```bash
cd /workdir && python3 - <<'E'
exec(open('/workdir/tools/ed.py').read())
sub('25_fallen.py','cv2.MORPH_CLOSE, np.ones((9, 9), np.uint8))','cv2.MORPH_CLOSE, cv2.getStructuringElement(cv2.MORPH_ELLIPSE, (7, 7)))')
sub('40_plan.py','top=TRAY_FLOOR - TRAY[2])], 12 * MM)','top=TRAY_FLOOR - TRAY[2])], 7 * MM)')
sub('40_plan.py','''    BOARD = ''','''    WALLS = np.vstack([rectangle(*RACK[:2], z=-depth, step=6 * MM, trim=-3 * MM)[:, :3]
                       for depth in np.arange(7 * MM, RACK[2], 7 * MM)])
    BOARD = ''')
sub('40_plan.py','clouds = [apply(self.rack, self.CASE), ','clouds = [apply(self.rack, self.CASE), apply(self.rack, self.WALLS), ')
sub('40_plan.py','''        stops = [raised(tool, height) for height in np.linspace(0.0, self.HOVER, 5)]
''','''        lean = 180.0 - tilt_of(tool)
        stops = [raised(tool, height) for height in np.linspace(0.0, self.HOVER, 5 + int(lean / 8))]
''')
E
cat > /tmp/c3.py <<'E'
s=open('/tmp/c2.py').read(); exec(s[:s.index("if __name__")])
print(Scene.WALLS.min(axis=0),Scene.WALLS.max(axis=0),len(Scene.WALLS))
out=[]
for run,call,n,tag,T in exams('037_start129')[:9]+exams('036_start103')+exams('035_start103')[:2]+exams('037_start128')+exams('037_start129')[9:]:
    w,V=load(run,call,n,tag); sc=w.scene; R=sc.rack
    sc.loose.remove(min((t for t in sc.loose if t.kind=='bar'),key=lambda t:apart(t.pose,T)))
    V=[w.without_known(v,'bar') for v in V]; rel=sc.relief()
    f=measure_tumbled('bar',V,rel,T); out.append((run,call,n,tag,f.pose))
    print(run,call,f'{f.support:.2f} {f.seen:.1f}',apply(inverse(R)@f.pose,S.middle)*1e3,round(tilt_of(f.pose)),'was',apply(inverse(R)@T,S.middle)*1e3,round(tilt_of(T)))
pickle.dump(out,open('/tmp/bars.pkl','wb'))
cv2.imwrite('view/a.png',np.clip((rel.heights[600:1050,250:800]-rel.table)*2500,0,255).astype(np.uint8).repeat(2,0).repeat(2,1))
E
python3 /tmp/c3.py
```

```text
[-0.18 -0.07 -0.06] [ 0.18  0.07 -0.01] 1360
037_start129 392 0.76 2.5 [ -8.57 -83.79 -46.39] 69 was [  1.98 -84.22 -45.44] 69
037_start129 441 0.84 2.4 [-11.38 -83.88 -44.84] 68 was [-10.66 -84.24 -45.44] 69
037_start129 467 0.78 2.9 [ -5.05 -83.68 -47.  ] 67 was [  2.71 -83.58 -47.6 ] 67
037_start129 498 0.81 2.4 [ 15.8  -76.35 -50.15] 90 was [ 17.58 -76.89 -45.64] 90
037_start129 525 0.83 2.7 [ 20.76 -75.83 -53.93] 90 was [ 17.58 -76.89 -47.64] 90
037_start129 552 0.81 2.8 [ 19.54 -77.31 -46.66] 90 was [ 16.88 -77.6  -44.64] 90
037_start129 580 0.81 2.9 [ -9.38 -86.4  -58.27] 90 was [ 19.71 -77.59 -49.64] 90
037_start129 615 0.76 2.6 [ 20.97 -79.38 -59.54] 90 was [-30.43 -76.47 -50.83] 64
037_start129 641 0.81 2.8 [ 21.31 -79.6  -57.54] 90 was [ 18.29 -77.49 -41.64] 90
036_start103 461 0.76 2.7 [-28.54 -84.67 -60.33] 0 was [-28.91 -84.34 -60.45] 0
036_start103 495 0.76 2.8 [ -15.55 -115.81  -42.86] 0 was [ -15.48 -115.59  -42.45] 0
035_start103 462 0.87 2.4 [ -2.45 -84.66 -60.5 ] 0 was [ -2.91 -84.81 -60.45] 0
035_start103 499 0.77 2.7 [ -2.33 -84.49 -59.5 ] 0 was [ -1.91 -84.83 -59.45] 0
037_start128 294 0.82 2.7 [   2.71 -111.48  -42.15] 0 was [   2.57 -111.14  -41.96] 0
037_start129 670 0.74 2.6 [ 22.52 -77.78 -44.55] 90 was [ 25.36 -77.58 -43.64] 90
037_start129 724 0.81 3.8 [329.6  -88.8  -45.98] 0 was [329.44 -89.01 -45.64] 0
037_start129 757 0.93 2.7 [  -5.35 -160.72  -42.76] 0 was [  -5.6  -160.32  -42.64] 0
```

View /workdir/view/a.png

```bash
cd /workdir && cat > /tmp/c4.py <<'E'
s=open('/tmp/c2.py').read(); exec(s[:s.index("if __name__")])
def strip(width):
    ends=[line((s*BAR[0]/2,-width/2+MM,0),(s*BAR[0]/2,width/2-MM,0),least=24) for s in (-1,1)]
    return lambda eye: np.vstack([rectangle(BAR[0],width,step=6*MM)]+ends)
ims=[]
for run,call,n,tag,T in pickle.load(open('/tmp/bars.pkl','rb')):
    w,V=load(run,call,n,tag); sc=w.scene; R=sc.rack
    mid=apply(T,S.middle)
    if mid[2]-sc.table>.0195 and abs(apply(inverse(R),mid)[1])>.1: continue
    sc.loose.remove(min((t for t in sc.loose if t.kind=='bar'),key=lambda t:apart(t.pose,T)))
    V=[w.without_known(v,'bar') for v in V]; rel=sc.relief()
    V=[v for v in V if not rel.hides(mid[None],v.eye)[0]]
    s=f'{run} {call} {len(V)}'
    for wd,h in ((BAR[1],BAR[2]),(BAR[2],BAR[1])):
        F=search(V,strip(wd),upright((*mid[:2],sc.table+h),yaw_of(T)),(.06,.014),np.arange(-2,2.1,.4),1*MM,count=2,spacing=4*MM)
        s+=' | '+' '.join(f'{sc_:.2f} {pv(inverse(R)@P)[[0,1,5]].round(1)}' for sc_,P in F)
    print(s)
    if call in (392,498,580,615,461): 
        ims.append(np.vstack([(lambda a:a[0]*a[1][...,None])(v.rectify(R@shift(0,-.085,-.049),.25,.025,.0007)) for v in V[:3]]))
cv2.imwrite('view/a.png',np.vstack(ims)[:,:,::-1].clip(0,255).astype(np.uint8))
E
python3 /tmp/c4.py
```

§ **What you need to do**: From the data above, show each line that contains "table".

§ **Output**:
cv2.imwrite('view/a.png',np.clip((rel.heights[600:1050,250:800]-rel.table)*2500,0,255).astype(np.uint8).repeat(2,0).repeat(2,1))
    if mid[2]-sc.table>.0195 and abs(apply(inverse(R),mid)[1])>.1: continue
        F=search(V,strip(wd),upright((*mid[:2],sc.table+h),yaw_of(T)),(.06,.014),np.arange(-2,2.1,.4),1*MM,count=2,spacing=4*MM)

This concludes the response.